More information on digital life is at Digital evolution homepage at MSU. Karl Sims' virtual creatures are worth a look, movie here . He describes his work as follows:

"A population of several hundred creatures is created within a supercomputer, and each creature is tested for their ability to perform a given task, such the ability to swim in a simulated water environment. Those that are most successful survive, and their virtual genes containing coded instructions for their growth, are copied, combined, and mutated to make offspring for a new population. The new creatures are again tested, and some may be improvements on their parents. As this cycle of variation and selection continues, creatures with more and more successful behaviors can emerge. The creatures shown are results from many independent simulations in which they were selected for swimming, walking, jumping, following, and competing for control of a green cube."

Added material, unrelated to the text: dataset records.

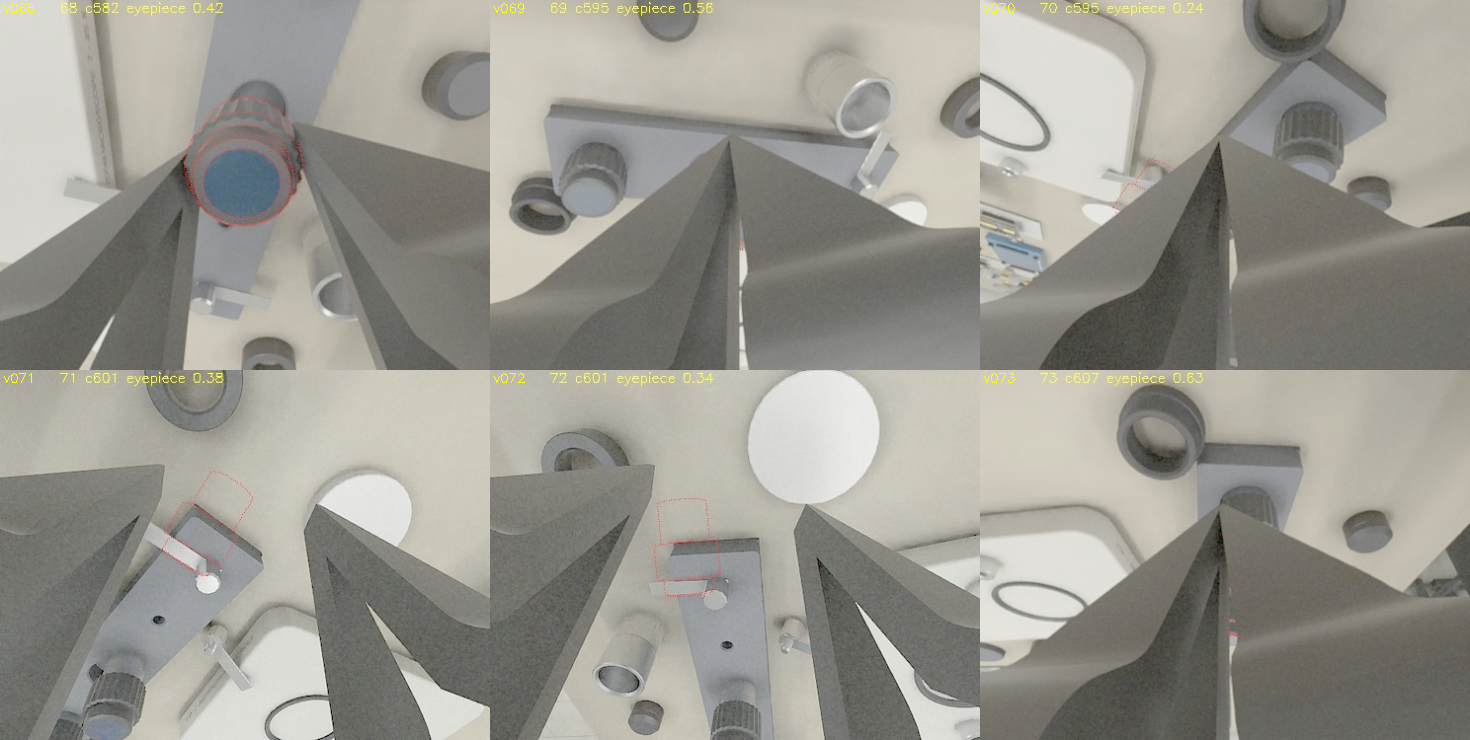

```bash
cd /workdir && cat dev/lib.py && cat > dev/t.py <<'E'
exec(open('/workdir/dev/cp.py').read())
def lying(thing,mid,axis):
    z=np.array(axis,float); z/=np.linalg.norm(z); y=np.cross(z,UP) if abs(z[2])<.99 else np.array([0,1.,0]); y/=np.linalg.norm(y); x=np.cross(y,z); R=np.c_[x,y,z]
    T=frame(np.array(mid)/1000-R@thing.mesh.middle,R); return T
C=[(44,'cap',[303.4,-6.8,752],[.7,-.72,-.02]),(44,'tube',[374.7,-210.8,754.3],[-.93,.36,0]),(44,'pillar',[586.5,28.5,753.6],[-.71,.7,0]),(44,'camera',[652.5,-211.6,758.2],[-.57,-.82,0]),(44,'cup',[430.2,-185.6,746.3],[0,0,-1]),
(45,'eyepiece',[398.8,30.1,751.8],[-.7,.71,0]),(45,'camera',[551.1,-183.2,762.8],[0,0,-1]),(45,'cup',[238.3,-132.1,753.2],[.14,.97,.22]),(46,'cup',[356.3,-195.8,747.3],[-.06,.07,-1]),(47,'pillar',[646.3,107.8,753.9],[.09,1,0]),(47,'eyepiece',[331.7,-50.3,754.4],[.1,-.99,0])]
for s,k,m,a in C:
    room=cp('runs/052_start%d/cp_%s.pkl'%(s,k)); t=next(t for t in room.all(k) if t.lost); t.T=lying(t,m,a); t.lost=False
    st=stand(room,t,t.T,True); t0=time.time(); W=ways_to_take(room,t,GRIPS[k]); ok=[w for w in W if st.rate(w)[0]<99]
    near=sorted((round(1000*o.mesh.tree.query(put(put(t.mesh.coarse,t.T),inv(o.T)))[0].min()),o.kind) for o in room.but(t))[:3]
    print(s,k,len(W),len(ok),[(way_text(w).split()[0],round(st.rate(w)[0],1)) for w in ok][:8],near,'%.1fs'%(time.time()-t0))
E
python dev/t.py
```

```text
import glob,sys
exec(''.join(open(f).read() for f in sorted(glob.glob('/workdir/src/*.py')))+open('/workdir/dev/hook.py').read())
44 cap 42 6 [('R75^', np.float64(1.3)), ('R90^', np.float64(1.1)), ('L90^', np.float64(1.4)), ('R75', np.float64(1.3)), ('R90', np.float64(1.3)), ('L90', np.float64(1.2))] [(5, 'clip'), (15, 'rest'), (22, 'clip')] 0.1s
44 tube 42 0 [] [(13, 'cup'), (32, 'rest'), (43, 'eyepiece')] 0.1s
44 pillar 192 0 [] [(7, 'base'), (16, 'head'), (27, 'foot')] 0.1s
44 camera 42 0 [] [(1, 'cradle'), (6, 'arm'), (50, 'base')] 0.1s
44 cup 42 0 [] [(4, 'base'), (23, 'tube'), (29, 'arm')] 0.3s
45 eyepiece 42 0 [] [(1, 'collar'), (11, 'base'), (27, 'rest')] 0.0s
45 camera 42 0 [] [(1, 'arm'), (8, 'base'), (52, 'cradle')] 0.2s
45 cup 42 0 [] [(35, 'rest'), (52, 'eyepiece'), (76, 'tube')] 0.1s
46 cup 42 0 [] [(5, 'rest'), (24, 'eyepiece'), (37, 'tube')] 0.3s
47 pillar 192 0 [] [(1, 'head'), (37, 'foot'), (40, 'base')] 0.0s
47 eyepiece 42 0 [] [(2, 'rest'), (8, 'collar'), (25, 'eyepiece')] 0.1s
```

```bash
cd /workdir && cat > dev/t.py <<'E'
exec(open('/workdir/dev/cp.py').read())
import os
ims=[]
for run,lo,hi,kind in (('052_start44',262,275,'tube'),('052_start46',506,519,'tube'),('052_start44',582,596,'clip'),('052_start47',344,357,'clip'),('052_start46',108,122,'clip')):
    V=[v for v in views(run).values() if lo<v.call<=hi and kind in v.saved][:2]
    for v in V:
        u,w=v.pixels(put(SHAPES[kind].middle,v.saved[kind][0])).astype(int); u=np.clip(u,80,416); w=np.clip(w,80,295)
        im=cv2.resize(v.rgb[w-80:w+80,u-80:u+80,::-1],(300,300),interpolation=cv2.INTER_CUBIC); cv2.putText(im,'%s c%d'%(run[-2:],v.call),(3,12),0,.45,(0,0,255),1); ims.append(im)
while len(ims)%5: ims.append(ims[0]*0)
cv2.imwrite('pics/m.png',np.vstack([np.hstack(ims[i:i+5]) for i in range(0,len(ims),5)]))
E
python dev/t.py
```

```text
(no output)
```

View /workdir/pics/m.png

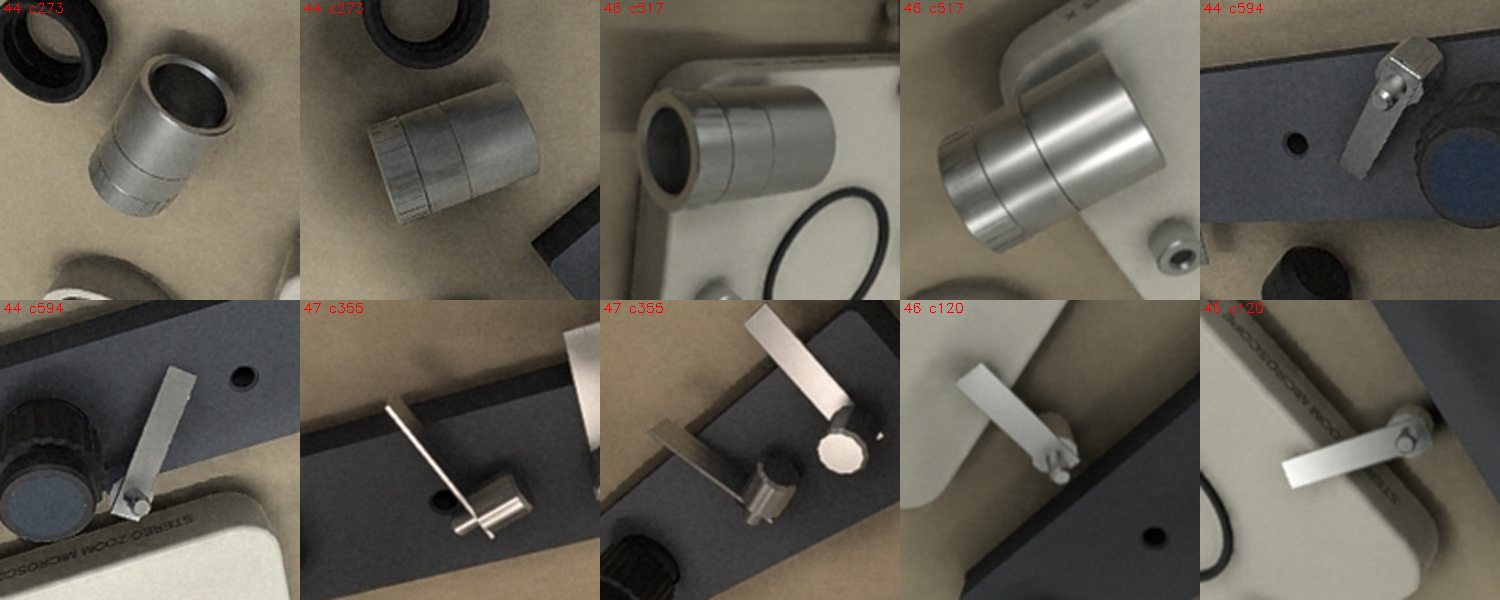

Genetic Algorithms in engineering: Ingo Rechenberg and others used "natural selection" in the computer to optimize aerodynamic profiles. Biased walk through "sequence" space. Finding optimal solutions. (To avoid local maxima: use demes with limited migration). For more information you can check a comprehensive collection of links on Evolutionary Computation and its application to art and design. It is amazing that GA work fine with rather small populations.

Eigen_Rechenberg Sequence Space

Can living systems be divided in smaller sub-systems that are themselves alive? Or, is life a property of the larger system? The ecosystem of the Sargasso sea that includes algae, bacteria and phage (viruses that live on bacteria). The cyanophage play an important role in the system as predators of the primary producers. They lyses the cells allowing for recycling of limiting elements. The phage are part of a living system, but usually are not cindered alive themselves.

The Gaia hypothesis argues that the whole biosphere should be regarded as a single organism, with its own homeostatic feed back loops.
Problems of the hypothesis:

  • Earth also includes many feed-forward loops (e.g., melting ice caps lower the albedo, which leads to more warming*). Relying on Gaia's regulatory mechanisms can provide a false sense of safety.
  • How does a single organism evolve? With only one Gaia, who would natural selection work?

* Lovelock and Watson developped the Daisyworld model (simulation here), in which black and whie Daisies stabilize the climate of the model planet. The release of DMS heat stressed algae creates a Daisyworld like feed back loop, because it acts as nucleating agent in cloud formation.